TENTANG 1/3 GAJI BAGI ISTRI PNS

                 Menimbang bahwa, pasal 8 ayat (1) Peraturan Pemerintah Nomor 10 tahun 1983 Jo. Pasal 1 ayat (4) Peraturan Pemerintah Nomor 45 tahun 1990 menentukan : Apabila perceraian atas kehendak pegawai negeri sipil pria, maka ia wajib menyerahkan sebagian gajinya untuk penghidupan bekas istrinya dan anak-anaknya. Dan pada ayat (2)  dari pasal 8 tersebut, menentukan bagian untuk istri adalah 1/3 bagian dari gaji .
                Menimbang bahwa penerapan ketentuan dari pasal 8 ayat (1) Peraturan Pemerintah Nomor 10 tahun 1983 Jo.
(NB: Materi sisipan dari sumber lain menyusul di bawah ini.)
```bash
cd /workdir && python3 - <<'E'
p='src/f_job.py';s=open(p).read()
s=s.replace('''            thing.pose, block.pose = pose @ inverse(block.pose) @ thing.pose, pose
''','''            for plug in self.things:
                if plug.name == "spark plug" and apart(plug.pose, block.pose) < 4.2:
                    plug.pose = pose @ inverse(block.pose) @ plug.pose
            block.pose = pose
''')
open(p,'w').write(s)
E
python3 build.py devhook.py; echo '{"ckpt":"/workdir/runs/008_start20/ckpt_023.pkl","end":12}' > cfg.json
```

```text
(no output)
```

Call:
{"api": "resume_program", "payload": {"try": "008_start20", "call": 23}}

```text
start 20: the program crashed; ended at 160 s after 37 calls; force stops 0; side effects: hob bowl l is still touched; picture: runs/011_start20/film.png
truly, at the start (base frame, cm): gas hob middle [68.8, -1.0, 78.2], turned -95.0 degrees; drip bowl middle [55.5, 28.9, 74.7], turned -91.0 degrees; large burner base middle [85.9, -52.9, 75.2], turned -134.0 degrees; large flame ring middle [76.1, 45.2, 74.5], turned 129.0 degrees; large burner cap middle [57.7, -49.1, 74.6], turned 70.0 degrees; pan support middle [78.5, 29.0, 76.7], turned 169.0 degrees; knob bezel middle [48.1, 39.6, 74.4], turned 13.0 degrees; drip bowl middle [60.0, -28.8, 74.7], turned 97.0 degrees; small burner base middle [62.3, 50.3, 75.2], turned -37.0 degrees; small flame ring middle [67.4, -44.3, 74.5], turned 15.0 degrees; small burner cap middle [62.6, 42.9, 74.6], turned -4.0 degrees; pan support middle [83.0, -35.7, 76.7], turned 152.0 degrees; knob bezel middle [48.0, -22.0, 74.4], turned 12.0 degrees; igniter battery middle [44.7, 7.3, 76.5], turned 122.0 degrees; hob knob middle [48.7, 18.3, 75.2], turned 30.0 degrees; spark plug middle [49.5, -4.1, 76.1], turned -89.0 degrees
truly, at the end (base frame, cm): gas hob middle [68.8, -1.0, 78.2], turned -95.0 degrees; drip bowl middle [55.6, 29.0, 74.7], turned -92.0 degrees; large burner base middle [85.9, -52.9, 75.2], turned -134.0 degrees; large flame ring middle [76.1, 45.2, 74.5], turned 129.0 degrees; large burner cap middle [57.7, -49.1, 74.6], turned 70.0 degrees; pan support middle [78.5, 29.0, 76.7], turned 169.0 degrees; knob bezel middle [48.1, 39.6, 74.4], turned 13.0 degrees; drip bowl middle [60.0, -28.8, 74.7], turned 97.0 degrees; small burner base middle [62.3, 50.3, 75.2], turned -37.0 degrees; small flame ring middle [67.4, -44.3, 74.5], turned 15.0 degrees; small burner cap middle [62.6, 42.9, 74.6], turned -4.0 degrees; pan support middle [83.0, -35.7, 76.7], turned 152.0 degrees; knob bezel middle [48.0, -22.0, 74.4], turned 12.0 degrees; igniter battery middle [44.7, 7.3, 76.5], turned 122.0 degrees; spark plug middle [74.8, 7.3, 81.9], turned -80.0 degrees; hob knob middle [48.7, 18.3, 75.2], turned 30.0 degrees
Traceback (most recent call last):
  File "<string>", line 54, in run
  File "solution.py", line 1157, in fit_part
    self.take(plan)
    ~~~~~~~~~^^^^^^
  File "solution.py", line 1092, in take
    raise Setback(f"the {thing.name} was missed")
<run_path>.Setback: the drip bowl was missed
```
Pasal 1 ayat (4) Peraturan Pemerintah Nomor 45 tahun 1990 menurut Majlis Hakim tidak tepat dan tidak memenuhi rasa keadilan.
                 Menimbang bahwa, Mahkamah Agung RI. melalui putusannya nomor 78/K/AG/2001, tanggal 10 – 10 – 2002 berpendapat bahwa dalam hukum Islam kewajiban suami terhadap istrinya yang dijatuhi talak adalah hanya mengenai  nafkah iddah dan mut’ah, maka berdasarkan pendapatnya itu Mahkamah Agung RI tidak menerapkan pasal 8 ayat (1) Peraturan Pemerintah Nomor 10 tahun 1983 Jo. Pasal 1 ayat (4) Peraturan Pemerintah Nomor 45 tahun 1990, selanjutnya Mahkamah Agung mewajibkan kepada bekas suami untuk membayar nafkah iddah dan mut’ah.
                  Menimbang bahwa, berdasarkan pertimbangan tersebut, maka Penggugat rekonpensi sepanjang mengenai hak 1/3 gaji untuk Penggugat rekonpensi dikesampingkan. Namun demikian jika Penggugat rekonpensi sebagai istri yang akan dijatuhi talak oleh Tergugat rekonpensi tidak diberi bagian dari gaji Tergugat rekonpensi juga tidak adil, karena bagaimanapun Penggugat rekonpensi tetap berperan dan ikut andil dalam membangun karir Tergugat rekonpensi dimana Tergugat rekonpensi dilingkungan Dinas Kesehatan dimana ia bekerja hingga sekarang ini.
                  Menimbang bahwa, meskipun Penggugat rekonpensi tidak menuntut nafkah iddah da mut’ah maka Majlis Hakim karena jabatannya sebagaimana maksud pasal 149 huruf b Kompilasi Hukum Islam dan pasal 41 huruf c Undang-Undang Nomor 1 tahun 1974 maka layak apabila Tergugat rekonpensi dibebani untuk memberikan nafkah iddah dan mut’ah sesuai dengan kemampuannya kepada Penggugat rekonpensi yang besarnya sesuai dengan amar putusan ini.
                  Menimbang bahwa, berdasarkan bukti T3. Maka untuk menentukan besarnya nafkah iddah Penggugat rekonpensi Majlis hakim berpendapat bahwa layak apabila Penggugat rekonpensi berhak mendapatkan tiga kali dari yang pernah diterimanya yaitu Rp. 1.107.600,-
                   Menimbang bahwa, tergugat rekonpensi sebagai perawat di Puskesmas Wongsorejo diduga telah mempunyai penghasilan tetap setiap bulannya ( sebagaimana bukti T.3.4.5. dan P.2.3.6.8 ) maka pemberian mut’ah haruslah digabung dengan pemberian sebagian gaji Tergugat rekonpensi yang harus dibayar sekaligus sehingga diharapkan Tergugat rekonpensi setelah perceraian ini tidak punya beban lagi terhadap Penggugat rekonpensi, begitu juga bagi Penggugat rekonpensi jika ingin membina rumah tangga dengan pria lain tidak ada rasa bimbang karena tidak ada lagi terkait dengan pembagian gaji dari Tergugat rekonpensi.
         Meimbang bahwa, rumah tangga  Penggugat rekonpensi dengan Tergugat rekonpensi sudah cukup lama sejak  1984 hingga sekarang ini maka sudah sepantasnya Tergugat rekonpensi dibebani  untuk memberikan mut’ah yang layak kepada Penggugat rekonpensi yang besarnya sebagaimana dalam amar putusan ini.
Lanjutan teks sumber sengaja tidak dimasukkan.